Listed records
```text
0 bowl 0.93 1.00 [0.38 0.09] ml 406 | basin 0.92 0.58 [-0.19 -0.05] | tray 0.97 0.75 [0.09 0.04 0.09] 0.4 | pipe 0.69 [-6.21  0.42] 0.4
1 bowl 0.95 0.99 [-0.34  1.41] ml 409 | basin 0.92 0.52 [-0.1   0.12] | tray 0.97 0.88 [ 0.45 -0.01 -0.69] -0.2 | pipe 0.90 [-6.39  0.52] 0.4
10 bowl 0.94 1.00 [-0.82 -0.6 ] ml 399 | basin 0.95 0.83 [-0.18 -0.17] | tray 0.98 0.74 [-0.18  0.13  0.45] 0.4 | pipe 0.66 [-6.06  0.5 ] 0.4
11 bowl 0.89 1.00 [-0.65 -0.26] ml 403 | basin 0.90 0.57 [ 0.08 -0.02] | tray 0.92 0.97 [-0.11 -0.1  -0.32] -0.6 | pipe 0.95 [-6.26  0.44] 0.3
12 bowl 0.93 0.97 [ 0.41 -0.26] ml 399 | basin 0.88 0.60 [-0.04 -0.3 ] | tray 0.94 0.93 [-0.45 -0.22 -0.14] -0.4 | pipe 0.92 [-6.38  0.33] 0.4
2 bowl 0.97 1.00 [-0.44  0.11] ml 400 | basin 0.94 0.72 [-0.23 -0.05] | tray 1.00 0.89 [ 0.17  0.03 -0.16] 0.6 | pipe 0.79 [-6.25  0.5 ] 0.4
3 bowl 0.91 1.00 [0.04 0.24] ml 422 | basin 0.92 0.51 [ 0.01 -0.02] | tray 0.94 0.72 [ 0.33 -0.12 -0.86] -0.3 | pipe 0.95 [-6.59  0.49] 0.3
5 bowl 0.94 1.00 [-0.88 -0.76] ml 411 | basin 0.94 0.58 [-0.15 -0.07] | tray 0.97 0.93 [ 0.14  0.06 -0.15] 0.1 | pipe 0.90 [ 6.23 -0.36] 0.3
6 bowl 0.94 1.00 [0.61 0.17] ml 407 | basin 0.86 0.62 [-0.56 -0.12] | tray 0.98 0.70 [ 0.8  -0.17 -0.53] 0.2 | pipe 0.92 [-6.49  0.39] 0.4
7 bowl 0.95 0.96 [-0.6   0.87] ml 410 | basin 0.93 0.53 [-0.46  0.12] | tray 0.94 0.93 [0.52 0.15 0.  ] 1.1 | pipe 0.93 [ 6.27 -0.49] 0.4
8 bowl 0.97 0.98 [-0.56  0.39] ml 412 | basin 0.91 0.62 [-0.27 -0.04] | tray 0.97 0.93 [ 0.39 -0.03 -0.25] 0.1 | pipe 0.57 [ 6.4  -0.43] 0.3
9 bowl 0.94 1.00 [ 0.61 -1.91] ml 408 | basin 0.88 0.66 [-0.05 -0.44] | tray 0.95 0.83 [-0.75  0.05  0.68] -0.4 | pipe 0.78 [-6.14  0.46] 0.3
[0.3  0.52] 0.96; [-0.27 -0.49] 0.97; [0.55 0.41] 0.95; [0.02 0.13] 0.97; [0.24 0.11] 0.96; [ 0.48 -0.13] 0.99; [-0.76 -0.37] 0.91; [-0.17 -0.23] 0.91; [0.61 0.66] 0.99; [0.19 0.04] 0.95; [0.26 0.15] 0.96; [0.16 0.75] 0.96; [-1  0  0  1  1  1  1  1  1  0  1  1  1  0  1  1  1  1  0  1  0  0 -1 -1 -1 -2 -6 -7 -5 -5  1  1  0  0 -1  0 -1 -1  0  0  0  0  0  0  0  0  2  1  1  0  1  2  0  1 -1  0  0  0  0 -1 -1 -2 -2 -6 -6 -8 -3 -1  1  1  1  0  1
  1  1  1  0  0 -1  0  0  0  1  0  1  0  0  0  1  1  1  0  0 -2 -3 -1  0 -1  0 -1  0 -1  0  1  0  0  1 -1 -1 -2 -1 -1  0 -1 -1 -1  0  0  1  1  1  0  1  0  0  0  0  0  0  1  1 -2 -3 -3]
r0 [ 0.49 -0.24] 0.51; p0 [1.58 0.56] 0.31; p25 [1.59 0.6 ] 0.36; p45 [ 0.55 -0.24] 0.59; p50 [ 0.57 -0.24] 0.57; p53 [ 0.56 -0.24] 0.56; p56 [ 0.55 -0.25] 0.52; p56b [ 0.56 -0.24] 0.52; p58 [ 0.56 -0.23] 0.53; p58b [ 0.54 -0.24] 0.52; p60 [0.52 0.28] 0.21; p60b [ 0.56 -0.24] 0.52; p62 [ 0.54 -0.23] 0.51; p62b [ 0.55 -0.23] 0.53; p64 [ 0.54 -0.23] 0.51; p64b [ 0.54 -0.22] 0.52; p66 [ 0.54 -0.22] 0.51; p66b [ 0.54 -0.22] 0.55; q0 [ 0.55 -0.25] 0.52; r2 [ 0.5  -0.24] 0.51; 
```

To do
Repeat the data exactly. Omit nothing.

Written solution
```text
0 bowl 0.93 1.00 [0.38 0.09] ml 406 | basin 0.92 0.58 [-0.19 -0.05] | tray 0.97 0.75 [0.09 0.04 0.09] 0.4 | pipe 0.69 [-6.21  0.42] 0.4
1 bowl 0.95 0.99 [-0.34  1.41] ml 409 | basin 0.92 0.52 [-0.1   0.12] | tray 0.97 0.88 [ 0.45 -0.01 -0.69] -0.2 | pipe 0.90 [-6.39  0.52] 0.4
10 bowl 0.94 1.00 [-0.82 -0.6 ] ml 399 | basin 0.95 0.83 [-0.18 -0.17] | tray 0.98 0.74 [-0.18  0.13  0.45] 0.4 | pipe 0.66 [-6.06  0.5 ] 0.4
11 bowl 0.89 1.00 [-0.65 -0.26] ml 403 | basin 0.90 0.57 [ 0.08 -0.02] | tray 0.92 0.97 [-0.11 -0.1  -0.32] -0.6 | pipe 0.95 [-6.26  0.44] 0.3
12 bowl 0.93 0.97 [ 0.41 -0.26] ml 399 | basin 0.88 0.60 [-0.04 -0.3 ] | tray 0.94 0.93 [-0.45 -0.22 -0.14] -0.4 | pipe 0.92 [-6.38  0.33] 0.4
2 bowl 0.97 1.00 [-0.44  0.11] ml 400 | basin 0.94 0.72 [-0.23 -0.05] | tray 1.00 0.89 [ 0.17  0.03 -0.16] 0.6 | pipe 0.79 [-6.25  0.5 ] 0.4
3 bowl 0.91 1.00 [0.04 0.24] ml 422 | basin 0.92 0.51 [ 0.01 -0.02] | tray 0.94 0.72 [ 0.33 -0.12 -0.86] -0.3 | pipe 0.95 [-6.59  0.49] 0.3
5 bowl 0.94 1.00 [-0.88 -0.76] ml 411 | basin 0.94 0.58 [-0.15 -0.07] | tray 0.97 0.93 [ 0.14  0.06 -0.15] 0.1 | pipe 0.90 [ 6.23 -0.36] 0.3
6 bowl 0.94 1.00 [0.61 0.17] ml 407 | basin 0.86 0.62 [-0.56 -0.12] | tray 0.98 0.70 [ 0.8  -0.17 -0.53] 0.2 | pipe 0.92 [-6.49  0.39] 0.4
7 bowl 0.95 0.96 [-0.6   0.87] ml 410 | basin 0.93 0.53 [-0.46  0.12] | tray 0.94 0.93 [0.52 0.15 0.  ] 1.1 | pipe 0.93 [ 6.27 -0.49] 0.4
8 bowl 0.97 0.98 [-0.56  0.39] ml 412 | basin 0.91 0.62 [-0.27 -0.04] | tray 0.97 0.93 [ 0.39 -0.03 -0.25] 0.1 | pipe 0.57 [ 6.4  -0.43] 0.3
9 bowl 0.94 1.00 [ 0.61 -1.91] ml 408 | basin 0.88 0.66 [-0.05 -0.44] | tray 0.95 0.83 [-0.75  0.05  0.68] -0.4 | pipe 0.78 [-6.14  0.46] 0.3
[0.3  0.52] 0.96; [-0.27 -0.49] 0.97; [0.55 0.41] 0.95; [0.02 0.13] 0.97; [0.24 0.11] 0.96; [ 0.48 -0.13] 0.99; [-0.76 -0.37] 0.91; [-0.17 -0.23] 0.91; [0.61 0.66] 0.99; [0.19 0.04] 0.95; [0.26 0.15] 0.96; [0.16 0.75] 0.96; [-1  0  0  1  1  1  1  1  1  0  1  1  1  0  1  1  1  1  0  1  0  0 -1 -1 -1 -2 -6 -7 -5 -5  1  1  0  0 -1  0 -1 -1  0  0  0  0  0  0  0  0  2  1  1  0  1  2  0  1 -1  0  0  0  0 -1 -1 -2 -2 -6 -6 -8 -3 -1  1  1  1  0  1
  1  1  1  0  0 -1  0  0  0  1  0  1  0  0  0  1  1  1  0  0 -2 -3 -1  0 -1  0 -1  0 -1  0  1  0  0  1 -1 -1 -2 -1 -1  0 -1 -1 -1  0  0  1  1  1  0  1  0  0  0  0  0  0  1  1 -2 -3 -3]
r0 [ 0.49 -0.24] 0.51; p0 [1.58 0.56] 0.31; p25 [1.59 0.6 ] 0.36; p45 [ 0.55 -0.24] 0.59; p50 [ 0.57 -0.24] 0.57; p53 [ 0.56 -0.24] 0.56; p56 [ 0.55 -0.25] 0.52; p56b [ 0.56 -0.24] 0.52; p58 [ 0.56 -0.23] 0.53; p58b [ 0.54 -0.24] 0.52; p60 [0.52 0.28] 0.21; p60b [ 0.56 -0.24] 0.52; p62 [ 0.54 -0.23] 0.51; p62b [ 0.55 -0.23] 0.53; p64 [ 0.54 -0.23] 0.51; p64b [ 0.54 -0.22] 0.52; p66 [ 0.54 -0.22] 0.51; p66b [ 0.54 -0.22] 0.55; q0 [ 0.55 -0.25] 0.52; r2 [ 0.5  -0.24] 0.51; 
```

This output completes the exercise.